Black artists like Emilio O’Farrill, whose work you can see in the photos, draw heavily on the Afro-diasporic spiritual traditions which contour the lives of so many Black people in Cuba. In vivid colors and expressive tones, the art of Afro-Cuba is filled with iconography that references the orishas and parables of Abakuá, Santería, Palomonte, three spiritual practices that are not just religions done once a week but enlightening practices which heavily guide many aspects of their daily lives. I remain surprised at the vibrancy of Afro-Cuban religion across Matanzas and in parts of Havana. In most homes I entered, shrines and alters existed and were actively prayed to, imagery and fables which directly descend from Nigeria’s Igbo and Efik cultures intertwined with the Catholic names and faces which were placed onto them.
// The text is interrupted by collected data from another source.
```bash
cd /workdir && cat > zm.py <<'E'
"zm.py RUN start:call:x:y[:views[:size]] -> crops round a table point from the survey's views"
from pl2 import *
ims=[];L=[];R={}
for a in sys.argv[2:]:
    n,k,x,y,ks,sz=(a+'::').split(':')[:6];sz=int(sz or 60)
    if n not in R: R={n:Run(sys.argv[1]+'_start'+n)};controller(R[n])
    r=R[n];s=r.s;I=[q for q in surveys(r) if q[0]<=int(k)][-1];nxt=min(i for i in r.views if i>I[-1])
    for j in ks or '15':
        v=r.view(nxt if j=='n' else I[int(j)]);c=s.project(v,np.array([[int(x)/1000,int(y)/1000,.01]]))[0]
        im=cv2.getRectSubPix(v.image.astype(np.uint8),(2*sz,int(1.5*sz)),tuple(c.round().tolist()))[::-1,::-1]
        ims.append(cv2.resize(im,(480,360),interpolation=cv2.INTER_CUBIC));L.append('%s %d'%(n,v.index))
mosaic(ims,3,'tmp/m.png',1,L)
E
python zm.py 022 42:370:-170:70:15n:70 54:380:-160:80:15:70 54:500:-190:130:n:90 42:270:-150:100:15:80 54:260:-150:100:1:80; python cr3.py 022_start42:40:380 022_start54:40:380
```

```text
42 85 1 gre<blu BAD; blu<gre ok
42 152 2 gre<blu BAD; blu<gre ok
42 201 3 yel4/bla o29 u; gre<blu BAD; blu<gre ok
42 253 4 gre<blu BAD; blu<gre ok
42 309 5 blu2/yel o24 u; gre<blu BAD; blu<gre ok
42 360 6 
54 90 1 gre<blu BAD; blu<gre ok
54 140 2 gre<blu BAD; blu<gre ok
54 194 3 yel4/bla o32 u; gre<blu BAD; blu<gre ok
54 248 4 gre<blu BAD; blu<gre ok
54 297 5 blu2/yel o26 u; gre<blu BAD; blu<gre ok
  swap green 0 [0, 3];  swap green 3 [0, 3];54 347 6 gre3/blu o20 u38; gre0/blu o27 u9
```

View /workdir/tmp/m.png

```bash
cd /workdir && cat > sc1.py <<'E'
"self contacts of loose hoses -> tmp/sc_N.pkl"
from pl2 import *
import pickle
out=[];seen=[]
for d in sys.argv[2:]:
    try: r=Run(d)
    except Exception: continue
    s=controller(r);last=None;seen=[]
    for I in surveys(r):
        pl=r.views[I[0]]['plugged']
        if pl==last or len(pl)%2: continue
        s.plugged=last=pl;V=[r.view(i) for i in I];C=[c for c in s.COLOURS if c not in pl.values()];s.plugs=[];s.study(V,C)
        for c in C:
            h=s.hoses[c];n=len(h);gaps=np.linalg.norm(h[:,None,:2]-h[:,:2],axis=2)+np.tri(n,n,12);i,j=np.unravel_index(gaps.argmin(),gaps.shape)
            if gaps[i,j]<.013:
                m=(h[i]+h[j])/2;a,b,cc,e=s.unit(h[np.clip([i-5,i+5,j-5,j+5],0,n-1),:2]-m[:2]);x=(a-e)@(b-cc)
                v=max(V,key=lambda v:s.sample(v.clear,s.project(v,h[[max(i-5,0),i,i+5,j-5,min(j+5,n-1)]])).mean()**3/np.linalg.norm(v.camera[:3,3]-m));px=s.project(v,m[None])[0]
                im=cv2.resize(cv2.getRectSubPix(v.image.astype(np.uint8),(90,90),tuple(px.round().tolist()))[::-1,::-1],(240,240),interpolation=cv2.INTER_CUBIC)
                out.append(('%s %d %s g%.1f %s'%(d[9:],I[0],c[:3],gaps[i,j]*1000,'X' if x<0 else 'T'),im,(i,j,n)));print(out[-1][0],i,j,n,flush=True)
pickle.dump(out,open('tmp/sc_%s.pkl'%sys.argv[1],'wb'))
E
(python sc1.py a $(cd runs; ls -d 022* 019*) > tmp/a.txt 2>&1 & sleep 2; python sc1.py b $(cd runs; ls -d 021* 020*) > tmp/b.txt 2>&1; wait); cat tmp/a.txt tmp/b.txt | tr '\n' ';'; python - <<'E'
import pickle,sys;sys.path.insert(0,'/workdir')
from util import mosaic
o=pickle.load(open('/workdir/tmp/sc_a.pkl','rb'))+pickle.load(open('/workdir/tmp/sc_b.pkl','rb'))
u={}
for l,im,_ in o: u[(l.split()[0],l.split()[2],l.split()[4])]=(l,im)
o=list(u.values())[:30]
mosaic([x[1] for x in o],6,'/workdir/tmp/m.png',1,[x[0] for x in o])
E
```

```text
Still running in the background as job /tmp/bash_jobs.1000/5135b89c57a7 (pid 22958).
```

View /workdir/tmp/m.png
Statuettes of Catholic idols like Mother Mary stand in many alters, however the orishas prayed to are as African as can be — a Black theology tale as old as time.

Some cars may be old, but Cubans have become the best mechanics in the world so they run with ease; the buildings may appear old, but only if fresh coats of paint are what stand between you and comfort. This is the energy which led to the creation of La Casa Tomada MirArte (“The Taken or ‘Reclaimed’ House”), a Black LGBTQ community center in Habana, where artist, educator, and activist Myrna Dickson decided to reclaim an abandoned home and turn it into a bastion of art, learning, and safety. I was warmly surprised to see drawings of Marsha P. Johnson and Nina Simone hanging from the walls in the kitchen, alongside large, breathtaking paintings of Black people in an almost cubist style by artist Daymi Ticet. Here, the meal was intentional and warm, an embrace from friends and now family which felt familiar, where every single spice, flower, and food item on the table was specially curated in hopes of not only satisfying our hunger but honoring our ancestors as well.
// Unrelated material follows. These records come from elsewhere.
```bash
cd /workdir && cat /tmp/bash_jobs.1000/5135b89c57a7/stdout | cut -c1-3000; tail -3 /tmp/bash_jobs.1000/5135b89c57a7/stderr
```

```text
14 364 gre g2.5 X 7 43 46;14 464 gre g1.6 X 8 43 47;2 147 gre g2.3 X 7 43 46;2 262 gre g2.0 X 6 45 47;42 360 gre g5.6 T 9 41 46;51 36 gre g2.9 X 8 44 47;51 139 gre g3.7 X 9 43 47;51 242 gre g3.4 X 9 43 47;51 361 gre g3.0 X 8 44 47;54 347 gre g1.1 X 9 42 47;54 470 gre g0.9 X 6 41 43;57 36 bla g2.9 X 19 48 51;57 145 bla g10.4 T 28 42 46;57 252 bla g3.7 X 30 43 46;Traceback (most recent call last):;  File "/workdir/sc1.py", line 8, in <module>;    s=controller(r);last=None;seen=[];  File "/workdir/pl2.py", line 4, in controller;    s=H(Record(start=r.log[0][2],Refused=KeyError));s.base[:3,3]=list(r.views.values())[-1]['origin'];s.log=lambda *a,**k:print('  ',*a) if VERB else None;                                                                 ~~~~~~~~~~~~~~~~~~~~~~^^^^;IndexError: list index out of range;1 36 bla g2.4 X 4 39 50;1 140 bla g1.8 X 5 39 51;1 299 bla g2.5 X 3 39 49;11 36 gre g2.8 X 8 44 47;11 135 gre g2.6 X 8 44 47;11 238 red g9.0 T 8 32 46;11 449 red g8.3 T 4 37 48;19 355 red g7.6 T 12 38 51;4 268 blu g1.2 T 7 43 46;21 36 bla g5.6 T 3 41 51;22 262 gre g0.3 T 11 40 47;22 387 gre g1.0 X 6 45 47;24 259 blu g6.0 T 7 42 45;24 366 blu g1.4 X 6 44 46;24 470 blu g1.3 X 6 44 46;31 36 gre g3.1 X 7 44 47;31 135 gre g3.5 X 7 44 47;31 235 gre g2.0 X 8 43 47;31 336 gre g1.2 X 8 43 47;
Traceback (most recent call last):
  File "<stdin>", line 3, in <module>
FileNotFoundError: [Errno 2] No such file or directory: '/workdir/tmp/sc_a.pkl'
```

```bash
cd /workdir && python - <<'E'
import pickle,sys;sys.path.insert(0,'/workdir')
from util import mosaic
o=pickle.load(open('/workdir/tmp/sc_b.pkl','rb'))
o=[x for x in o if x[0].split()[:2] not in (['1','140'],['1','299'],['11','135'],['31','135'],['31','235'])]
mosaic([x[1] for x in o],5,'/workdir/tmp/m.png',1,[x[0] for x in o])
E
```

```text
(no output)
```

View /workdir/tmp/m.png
Back in Matanzas, the San Severino Castle stands as a massive stone fortress by the sea, built by enslaved Africans in the 18th century. Like the Casa Tomada, the walls of this castle have been reclaimed and it now functions as a historic site of slavery in the Caribbean, and an African cultural site for the island surrounding it. While I was there, I was able to immerse myself in a wonderfully endearing and powerful exhibition they had at the castle on Nelson Mandela. As I walked through the incredibly intentional exhibition, the archival imagery of Fidel and Nelson’s long walk of friendship and solidarity, the hanging nooses which represented the Sharpville Six, the walls plastered with international posters of solidarity spanning countries and continents of coordinated anti-apartheid action, all resting atop a mountainous castle which existed for the preservation of slavery’s history, I couldn’t help but swell with emotion. This is Afro-Cuba, a space of cross-cultural and continental solidarity, a place and a state of mind which says we can always make anew so long as we let the past guide us, a tangible revolution which has not yet been stopped but is continuing in the everyday work of Cubans like the Afrodescendant Neighborhood Network.
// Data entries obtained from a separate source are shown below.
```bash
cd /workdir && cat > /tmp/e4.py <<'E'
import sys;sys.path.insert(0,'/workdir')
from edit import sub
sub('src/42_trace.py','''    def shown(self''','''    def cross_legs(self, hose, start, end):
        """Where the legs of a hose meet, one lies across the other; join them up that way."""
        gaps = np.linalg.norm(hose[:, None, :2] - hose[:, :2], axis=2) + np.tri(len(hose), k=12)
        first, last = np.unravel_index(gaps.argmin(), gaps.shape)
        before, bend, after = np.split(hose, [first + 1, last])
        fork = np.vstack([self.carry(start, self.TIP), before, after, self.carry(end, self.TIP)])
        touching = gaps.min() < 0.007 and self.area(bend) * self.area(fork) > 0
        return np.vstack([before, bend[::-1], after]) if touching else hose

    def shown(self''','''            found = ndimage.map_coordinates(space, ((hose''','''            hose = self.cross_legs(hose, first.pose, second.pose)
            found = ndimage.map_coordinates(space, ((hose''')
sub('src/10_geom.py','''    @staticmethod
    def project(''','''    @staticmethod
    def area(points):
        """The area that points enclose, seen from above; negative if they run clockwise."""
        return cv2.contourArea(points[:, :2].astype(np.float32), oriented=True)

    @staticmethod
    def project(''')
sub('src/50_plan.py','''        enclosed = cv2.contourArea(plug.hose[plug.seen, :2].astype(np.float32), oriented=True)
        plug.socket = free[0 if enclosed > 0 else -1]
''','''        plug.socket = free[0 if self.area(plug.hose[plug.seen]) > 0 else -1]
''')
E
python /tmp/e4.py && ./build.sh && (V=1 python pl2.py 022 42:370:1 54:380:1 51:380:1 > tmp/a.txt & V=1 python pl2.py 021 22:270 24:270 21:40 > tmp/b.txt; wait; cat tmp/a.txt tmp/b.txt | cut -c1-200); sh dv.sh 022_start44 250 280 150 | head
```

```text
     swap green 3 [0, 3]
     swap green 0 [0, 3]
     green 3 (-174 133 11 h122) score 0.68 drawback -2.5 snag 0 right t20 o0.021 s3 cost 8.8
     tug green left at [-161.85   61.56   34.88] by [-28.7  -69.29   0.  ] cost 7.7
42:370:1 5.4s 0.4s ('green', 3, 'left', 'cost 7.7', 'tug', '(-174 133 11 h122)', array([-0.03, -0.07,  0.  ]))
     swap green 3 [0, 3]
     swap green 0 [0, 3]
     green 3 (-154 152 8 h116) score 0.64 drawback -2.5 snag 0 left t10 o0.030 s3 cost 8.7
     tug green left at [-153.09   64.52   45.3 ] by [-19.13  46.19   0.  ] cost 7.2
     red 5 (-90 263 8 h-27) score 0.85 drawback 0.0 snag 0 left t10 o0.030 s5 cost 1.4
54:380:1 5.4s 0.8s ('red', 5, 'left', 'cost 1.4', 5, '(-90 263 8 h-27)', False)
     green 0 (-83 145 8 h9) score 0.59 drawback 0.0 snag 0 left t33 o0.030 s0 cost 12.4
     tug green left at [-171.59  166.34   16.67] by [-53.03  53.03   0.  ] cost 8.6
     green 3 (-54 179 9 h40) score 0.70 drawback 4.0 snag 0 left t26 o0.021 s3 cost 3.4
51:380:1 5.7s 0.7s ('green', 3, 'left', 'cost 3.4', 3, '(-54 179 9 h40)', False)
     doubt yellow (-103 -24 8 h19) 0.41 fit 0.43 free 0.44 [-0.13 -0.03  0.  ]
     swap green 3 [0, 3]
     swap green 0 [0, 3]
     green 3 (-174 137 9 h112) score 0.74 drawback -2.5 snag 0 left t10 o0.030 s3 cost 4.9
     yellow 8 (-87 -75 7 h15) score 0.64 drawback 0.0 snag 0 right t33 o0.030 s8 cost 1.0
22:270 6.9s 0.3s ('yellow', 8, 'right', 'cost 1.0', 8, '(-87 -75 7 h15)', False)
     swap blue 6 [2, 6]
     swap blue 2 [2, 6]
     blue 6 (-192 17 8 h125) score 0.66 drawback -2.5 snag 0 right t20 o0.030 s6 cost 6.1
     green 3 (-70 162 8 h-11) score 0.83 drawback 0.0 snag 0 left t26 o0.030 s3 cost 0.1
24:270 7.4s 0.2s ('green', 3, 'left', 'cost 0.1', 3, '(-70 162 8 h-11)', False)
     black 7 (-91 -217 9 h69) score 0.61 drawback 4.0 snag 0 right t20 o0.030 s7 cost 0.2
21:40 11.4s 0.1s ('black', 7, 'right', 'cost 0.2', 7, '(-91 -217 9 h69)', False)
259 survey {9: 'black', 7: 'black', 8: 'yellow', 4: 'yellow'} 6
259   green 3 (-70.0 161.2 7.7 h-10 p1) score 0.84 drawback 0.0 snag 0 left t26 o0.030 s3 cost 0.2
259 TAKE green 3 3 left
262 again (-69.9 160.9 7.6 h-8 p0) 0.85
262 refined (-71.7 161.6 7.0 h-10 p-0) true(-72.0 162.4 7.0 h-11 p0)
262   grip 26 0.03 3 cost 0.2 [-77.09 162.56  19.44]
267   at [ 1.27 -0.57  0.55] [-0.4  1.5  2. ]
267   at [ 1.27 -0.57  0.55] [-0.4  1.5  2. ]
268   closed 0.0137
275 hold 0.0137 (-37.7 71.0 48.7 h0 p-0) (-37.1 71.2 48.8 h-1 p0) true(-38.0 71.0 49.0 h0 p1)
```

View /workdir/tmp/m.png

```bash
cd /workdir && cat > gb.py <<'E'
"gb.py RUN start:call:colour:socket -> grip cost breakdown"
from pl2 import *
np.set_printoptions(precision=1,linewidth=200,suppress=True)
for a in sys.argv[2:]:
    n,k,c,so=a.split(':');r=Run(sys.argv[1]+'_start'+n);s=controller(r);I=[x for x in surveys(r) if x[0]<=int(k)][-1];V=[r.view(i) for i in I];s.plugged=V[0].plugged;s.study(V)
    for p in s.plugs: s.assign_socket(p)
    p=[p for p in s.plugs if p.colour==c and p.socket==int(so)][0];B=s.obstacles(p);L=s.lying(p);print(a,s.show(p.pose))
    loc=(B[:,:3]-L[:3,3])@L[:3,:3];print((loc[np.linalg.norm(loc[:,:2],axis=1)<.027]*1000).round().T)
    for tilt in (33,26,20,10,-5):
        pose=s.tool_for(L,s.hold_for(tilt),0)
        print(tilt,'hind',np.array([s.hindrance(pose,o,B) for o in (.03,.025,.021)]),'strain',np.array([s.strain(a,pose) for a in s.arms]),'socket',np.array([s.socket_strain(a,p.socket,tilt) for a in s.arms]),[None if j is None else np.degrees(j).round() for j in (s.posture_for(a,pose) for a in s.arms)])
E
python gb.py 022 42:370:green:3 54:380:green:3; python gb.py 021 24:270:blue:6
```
Kimbo, the man photographed in the “100% Black” t-shirt, is the type of man you meet once in a lifetime. He has an energy that is profound, loud, special in a way that can make you uncomfortable if you’ve never met a true community leader and organizer. At one point during my stay with him, he tells me with clarity and force, “Vivimos en una sociedad revolucionaria, eso es lo que me dijo Fidel, y yo soy un Fidelista hasta muerto. Entonces, por qué debería bajar la guardia? Por qué no continuaríamos nuestra lucha contra el racismo en honor a Fidel?” In his words I hear the group most loyal to the revolution expressing their commitment to continue it, and in his face I see the commitment, and he invites me and the rest of the diaspora to join them in their perpetually profound assertion of Blackness. These photographs are just a small snippet of the power, resilience, and cultural insurgency which comes from a people who have continued to make do, to maintain, to reinvigorate and recharge and recommunicate and upcycle, who beckoned revolution and refused to let it stop, who, like Black people in every society, will create fire from ashes and warm entire villages.